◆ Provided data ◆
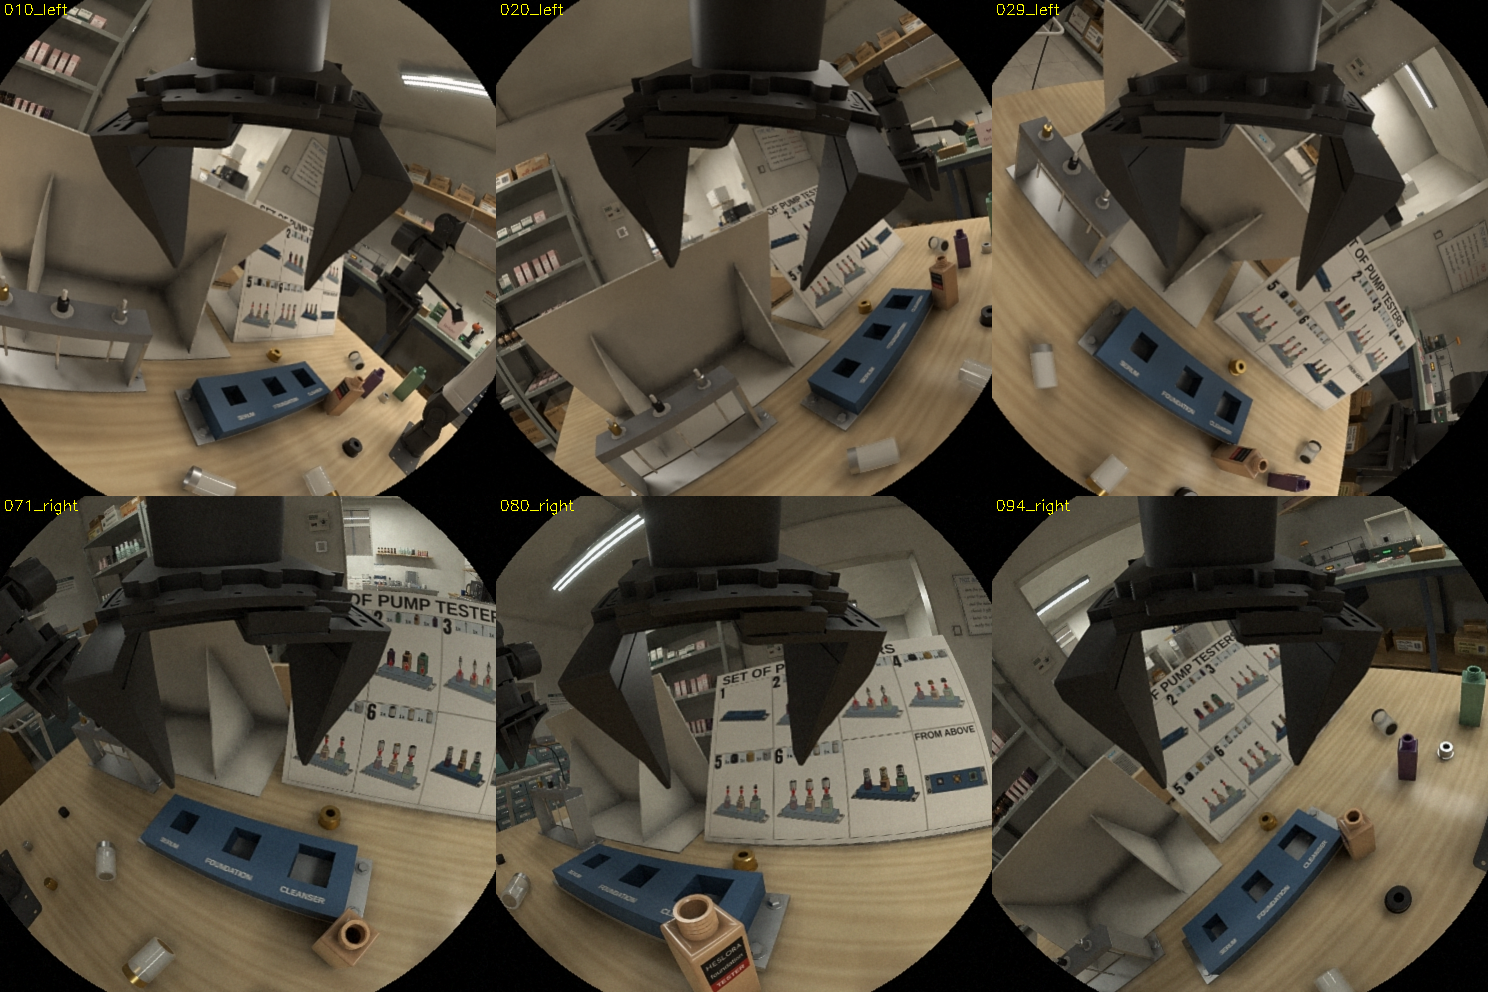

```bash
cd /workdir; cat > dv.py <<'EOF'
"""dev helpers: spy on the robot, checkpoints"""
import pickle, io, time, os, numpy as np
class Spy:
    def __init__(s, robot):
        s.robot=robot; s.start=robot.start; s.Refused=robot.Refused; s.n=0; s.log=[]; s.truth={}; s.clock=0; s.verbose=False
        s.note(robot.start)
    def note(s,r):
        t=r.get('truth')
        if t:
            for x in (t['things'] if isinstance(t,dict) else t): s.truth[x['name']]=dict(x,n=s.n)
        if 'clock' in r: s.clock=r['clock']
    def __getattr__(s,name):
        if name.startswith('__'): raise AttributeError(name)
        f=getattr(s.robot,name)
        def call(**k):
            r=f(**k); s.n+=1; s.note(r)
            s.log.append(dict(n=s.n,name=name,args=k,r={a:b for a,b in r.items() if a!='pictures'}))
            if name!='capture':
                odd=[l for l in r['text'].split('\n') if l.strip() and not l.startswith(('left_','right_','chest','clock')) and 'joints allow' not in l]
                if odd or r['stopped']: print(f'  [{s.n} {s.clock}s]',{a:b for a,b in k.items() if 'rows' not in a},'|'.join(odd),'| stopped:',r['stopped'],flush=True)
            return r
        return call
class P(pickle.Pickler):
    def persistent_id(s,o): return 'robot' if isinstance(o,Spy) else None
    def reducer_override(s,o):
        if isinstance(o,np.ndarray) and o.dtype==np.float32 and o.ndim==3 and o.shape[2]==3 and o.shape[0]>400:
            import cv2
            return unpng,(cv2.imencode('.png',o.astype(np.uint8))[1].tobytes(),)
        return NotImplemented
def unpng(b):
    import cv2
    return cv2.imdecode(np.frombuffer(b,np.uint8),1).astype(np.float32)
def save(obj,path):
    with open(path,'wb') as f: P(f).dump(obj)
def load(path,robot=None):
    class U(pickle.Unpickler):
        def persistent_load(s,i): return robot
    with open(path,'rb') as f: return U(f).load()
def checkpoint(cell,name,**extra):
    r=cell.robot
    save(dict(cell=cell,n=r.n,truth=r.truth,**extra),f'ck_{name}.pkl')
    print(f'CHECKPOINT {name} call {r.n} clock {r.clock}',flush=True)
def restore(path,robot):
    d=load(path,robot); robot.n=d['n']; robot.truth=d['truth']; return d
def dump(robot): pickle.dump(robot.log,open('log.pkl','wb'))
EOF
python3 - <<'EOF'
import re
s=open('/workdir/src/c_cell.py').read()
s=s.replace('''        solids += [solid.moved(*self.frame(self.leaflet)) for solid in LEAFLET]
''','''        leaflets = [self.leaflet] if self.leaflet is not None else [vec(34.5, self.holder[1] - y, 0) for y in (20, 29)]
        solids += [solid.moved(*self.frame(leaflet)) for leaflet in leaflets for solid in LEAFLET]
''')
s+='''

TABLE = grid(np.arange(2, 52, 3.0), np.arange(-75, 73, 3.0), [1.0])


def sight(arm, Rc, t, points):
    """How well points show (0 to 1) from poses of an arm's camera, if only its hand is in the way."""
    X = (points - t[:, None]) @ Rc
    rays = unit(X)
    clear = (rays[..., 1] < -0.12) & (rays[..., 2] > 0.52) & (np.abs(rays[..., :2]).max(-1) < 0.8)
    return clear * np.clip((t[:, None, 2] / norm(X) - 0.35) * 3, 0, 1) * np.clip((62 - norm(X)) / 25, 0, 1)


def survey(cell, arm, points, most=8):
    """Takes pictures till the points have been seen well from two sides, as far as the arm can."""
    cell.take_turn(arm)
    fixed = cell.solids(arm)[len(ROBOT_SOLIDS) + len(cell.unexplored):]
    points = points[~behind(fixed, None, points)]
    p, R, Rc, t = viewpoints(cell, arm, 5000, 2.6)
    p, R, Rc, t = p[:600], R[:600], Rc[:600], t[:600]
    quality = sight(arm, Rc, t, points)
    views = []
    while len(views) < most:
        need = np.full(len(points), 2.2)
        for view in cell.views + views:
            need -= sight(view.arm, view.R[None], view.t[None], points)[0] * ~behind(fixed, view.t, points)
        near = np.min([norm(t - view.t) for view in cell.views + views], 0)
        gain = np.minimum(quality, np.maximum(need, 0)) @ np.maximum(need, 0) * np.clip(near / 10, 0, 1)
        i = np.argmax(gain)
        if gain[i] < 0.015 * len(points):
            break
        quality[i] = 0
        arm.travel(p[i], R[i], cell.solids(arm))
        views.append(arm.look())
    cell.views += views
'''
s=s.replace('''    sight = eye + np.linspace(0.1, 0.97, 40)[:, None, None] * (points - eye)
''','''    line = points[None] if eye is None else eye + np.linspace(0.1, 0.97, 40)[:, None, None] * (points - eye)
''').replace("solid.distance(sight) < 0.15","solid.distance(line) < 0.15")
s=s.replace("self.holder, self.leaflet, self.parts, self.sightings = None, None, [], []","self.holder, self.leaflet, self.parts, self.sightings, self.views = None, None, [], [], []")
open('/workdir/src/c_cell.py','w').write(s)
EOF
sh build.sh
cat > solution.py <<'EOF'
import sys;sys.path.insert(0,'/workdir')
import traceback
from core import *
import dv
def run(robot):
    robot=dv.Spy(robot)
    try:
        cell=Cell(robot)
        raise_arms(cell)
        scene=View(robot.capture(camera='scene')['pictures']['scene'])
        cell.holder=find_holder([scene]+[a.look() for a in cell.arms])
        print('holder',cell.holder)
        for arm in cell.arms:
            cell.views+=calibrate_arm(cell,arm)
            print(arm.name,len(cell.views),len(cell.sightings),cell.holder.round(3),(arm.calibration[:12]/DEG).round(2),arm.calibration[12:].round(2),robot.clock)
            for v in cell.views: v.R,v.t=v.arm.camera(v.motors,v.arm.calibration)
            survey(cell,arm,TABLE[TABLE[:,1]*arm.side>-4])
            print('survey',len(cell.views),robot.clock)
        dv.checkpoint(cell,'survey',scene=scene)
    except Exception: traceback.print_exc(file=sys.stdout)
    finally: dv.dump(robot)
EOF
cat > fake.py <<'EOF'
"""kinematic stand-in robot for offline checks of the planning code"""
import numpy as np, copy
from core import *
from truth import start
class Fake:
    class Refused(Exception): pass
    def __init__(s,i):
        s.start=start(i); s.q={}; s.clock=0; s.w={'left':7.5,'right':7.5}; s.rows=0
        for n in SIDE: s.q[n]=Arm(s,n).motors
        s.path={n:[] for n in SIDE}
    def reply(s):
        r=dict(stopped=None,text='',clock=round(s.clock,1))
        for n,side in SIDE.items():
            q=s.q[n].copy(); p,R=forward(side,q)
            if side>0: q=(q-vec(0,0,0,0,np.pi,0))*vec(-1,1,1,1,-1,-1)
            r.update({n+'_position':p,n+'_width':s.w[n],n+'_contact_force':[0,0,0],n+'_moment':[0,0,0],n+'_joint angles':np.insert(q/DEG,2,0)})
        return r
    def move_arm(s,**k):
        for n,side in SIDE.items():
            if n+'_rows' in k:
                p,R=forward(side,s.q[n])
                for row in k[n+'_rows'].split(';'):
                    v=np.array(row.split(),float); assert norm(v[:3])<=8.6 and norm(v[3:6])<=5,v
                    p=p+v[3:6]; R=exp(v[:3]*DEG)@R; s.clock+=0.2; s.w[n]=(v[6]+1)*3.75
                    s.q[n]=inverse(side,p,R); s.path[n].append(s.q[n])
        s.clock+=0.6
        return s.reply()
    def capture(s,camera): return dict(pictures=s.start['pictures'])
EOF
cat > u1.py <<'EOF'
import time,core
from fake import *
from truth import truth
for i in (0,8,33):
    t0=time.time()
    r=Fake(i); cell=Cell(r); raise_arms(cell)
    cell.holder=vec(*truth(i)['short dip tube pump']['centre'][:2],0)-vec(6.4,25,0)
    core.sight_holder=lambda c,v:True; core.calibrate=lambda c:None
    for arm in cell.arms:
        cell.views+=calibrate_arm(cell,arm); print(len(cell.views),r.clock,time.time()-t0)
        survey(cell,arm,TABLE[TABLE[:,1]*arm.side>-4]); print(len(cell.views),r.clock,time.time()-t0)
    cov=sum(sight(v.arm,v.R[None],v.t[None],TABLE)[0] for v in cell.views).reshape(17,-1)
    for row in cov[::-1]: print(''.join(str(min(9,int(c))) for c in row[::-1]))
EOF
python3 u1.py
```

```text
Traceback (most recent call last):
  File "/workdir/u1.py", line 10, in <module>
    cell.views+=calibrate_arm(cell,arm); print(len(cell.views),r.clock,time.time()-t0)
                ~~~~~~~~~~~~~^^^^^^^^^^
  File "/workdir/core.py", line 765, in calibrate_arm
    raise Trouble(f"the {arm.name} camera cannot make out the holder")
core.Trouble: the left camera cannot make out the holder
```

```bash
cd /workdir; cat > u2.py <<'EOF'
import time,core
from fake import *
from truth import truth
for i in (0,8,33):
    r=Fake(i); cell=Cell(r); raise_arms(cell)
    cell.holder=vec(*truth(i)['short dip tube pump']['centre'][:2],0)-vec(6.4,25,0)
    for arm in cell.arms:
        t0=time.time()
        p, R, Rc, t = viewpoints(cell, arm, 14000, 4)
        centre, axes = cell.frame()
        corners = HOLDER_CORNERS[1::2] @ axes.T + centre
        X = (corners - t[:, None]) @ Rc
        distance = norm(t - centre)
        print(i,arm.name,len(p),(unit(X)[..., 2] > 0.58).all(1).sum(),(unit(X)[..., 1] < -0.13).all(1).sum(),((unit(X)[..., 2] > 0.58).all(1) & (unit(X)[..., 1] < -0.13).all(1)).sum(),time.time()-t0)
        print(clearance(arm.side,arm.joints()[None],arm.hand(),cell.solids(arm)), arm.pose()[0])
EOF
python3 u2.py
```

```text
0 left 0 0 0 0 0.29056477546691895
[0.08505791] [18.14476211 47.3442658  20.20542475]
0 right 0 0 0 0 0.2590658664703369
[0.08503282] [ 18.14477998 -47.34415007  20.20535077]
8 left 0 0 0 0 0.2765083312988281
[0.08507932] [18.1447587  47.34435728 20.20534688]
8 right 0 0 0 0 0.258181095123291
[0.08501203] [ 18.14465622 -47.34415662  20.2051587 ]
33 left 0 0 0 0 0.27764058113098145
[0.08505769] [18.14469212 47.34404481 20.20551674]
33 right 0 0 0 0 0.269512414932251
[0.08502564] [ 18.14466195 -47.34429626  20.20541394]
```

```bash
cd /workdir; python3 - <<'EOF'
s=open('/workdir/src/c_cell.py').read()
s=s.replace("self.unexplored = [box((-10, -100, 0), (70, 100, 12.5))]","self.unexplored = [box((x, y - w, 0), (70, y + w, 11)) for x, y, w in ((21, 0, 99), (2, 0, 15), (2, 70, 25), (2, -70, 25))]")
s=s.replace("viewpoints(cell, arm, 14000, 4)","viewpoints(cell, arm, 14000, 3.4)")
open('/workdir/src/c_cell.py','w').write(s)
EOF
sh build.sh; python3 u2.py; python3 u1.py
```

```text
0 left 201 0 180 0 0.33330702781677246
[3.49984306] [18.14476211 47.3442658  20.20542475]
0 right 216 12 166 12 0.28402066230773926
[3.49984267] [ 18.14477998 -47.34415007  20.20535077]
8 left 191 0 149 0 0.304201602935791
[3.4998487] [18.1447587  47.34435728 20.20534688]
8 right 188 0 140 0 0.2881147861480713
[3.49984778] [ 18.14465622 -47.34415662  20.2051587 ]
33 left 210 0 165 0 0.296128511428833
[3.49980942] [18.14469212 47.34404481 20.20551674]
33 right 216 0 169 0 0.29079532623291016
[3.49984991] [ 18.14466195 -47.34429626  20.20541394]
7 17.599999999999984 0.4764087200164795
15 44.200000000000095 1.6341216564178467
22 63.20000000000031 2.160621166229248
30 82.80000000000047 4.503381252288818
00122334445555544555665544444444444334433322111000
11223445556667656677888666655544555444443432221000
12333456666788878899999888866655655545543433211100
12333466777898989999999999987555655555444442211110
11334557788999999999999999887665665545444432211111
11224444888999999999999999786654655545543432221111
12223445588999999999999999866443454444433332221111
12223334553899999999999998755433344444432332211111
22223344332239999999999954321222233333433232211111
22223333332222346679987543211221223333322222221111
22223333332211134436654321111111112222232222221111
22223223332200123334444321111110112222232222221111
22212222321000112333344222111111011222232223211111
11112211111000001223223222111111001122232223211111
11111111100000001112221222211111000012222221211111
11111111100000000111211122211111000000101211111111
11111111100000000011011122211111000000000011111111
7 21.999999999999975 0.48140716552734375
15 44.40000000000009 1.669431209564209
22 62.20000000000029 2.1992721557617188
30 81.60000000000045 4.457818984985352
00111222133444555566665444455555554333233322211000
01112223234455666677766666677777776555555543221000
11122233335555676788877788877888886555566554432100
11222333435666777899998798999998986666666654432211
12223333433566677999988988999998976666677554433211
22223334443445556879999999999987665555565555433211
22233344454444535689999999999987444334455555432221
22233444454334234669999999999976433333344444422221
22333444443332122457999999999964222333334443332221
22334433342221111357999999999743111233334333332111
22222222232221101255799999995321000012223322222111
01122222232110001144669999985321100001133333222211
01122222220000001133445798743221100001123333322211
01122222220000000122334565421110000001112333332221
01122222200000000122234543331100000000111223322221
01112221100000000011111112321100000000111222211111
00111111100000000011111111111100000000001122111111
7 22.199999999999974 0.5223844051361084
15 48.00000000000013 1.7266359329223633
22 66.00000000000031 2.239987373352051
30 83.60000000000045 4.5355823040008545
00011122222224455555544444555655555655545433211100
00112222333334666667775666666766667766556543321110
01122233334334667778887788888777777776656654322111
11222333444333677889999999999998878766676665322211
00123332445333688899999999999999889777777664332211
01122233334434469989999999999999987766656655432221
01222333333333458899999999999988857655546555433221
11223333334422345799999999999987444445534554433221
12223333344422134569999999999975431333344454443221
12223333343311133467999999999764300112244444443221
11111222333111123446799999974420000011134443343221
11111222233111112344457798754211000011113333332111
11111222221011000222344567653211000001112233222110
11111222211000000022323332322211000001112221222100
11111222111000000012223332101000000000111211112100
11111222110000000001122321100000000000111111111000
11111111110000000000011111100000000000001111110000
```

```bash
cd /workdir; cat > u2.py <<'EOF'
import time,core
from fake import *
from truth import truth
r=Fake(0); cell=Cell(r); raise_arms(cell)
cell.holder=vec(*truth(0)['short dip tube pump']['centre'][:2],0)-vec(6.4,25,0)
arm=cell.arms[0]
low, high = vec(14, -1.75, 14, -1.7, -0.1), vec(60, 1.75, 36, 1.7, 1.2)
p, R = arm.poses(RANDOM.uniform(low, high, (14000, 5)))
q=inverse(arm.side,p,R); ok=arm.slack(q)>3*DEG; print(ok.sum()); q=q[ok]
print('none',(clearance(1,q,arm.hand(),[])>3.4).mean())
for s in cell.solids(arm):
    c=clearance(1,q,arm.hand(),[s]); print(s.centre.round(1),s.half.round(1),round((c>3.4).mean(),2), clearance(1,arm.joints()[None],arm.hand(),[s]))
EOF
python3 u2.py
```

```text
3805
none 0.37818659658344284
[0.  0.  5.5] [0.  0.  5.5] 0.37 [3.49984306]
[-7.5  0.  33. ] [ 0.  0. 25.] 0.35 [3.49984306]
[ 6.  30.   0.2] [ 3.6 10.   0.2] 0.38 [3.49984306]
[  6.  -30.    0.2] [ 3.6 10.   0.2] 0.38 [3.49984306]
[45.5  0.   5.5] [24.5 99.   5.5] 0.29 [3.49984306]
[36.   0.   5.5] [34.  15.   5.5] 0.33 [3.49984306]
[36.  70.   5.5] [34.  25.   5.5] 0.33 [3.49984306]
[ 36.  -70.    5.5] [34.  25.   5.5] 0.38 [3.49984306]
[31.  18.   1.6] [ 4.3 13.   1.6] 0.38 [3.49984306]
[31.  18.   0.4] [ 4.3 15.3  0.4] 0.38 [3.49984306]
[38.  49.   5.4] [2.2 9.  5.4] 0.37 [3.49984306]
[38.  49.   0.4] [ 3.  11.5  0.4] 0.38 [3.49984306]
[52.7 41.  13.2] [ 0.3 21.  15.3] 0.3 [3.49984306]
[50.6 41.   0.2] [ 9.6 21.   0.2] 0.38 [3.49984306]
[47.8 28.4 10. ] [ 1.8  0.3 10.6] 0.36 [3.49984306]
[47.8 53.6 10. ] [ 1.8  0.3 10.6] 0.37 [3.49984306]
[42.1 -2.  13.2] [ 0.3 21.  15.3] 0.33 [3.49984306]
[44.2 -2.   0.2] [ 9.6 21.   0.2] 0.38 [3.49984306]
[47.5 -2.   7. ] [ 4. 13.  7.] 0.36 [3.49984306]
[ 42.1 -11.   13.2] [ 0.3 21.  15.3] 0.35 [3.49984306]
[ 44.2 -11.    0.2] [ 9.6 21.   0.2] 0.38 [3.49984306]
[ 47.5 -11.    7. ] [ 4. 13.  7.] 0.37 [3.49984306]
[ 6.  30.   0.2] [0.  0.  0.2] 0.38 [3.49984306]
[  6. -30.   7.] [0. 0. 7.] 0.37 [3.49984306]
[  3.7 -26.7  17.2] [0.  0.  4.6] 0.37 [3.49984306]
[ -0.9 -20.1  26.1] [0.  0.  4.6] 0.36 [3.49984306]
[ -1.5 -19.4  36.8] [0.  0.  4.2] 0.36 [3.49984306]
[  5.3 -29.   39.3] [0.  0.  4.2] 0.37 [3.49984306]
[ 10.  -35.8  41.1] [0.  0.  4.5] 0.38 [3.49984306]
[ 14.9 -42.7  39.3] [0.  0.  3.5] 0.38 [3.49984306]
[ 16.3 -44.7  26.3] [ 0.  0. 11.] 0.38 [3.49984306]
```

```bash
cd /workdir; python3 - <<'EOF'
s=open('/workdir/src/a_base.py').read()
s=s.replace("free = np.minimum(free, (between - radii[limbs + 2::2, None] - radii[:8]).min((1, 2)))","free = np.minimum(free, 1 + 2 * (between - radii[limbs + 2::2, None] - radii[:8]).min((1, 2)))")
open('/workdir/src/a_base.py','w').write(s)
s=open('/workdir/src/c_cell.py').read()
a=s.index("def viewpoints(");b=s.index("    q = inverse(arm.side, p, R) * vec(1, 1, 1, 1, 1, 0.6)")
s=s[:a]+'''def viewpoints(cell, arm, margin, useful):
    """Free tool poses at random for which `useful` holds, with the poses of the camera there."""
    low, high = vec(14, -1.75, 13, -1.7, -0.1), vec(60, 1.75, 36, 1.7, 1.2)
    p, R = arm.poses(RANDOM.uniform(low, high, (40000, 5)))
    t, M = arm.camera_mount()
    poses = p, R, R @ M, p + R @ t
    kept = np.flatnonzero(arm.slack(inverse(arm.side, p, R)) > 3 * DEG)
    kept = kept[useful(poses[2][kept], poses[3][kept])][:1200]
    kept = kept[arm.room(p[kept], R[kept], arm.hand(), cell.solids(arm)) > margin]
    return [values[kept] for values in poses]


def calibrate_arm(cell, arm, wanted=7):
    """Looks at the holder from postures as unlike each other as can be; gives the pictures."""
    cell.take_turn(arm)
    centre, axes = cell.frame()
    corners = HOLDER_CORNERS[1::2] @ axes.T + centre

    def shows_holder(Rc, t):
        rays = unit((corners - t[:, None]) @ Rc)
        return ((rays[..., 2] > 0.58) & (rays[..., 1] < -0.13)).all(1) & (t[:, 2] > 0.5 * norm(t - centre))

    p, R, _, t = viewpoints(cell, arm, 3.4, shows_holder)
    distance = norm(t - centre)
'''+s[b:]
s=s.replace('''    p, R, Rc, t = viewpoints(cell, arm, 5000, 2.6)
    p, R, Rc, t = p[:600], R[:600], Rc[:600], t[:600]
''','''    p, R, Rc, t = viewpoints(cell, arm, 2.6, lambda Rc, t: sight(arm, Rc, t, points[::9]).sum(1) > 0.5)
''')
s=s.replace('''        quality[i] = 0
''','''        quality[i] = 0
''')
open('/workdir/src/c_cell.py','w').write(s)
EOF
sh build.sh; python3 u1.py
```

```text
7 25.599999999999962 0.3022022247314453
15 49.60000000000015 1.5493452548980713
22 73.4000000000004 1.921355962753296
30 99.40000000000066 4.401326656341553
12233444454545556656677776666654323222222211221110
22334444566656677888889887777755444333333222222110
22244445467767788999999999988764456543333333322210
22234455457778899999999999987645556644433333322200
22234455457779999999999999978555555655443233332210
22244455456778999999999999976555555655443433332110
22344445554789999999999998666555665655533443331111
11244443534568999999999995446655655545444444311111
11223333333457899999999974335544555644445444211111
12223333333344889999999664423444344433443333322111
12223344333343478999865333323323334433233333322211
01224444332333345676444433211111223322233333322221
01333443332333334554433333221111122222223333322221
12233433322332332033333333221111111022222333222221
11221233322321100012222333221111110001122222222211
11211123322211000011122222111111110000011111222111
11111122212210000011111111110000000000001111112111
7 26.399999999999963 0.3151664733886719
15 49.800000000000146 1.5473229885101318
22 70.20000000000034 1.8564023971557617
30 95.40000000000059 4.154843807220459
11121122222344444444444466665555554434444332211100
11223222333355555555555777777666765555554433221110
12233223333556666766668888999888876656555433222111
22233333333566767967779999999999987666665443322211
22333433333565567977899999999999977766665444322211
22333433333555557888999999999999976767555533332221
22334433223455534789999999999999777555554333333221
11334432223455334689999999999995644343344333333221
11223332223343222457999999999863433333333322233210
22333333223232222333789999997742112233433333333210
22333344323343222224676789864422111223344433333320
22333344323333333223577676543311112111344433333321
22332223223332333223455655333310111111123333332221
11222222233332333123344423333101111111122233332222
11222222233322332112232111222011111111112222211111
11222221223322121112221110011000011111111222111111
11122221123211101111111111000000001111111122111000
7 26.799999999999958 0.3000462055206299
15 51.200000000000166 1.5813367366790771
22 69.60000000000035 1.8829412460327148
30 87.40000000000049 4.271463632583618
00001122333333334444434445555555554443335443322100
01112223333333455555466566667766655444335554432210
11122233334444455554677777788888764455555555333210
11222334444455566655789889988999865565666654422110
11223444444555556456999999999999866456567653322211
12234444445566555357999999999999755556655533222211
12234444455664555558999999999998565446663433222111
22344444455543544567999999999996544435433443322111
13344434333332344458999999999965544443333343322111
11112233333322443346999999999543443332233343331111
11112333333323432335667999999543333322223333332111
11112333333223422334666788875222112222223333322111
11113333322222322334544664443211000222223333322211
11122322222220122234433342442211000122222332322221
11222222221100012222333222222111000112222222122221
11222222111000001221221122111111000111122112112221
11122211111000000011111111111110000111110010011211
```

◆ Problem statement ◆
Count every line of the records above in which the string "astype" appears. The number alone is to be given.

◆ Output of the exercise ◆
2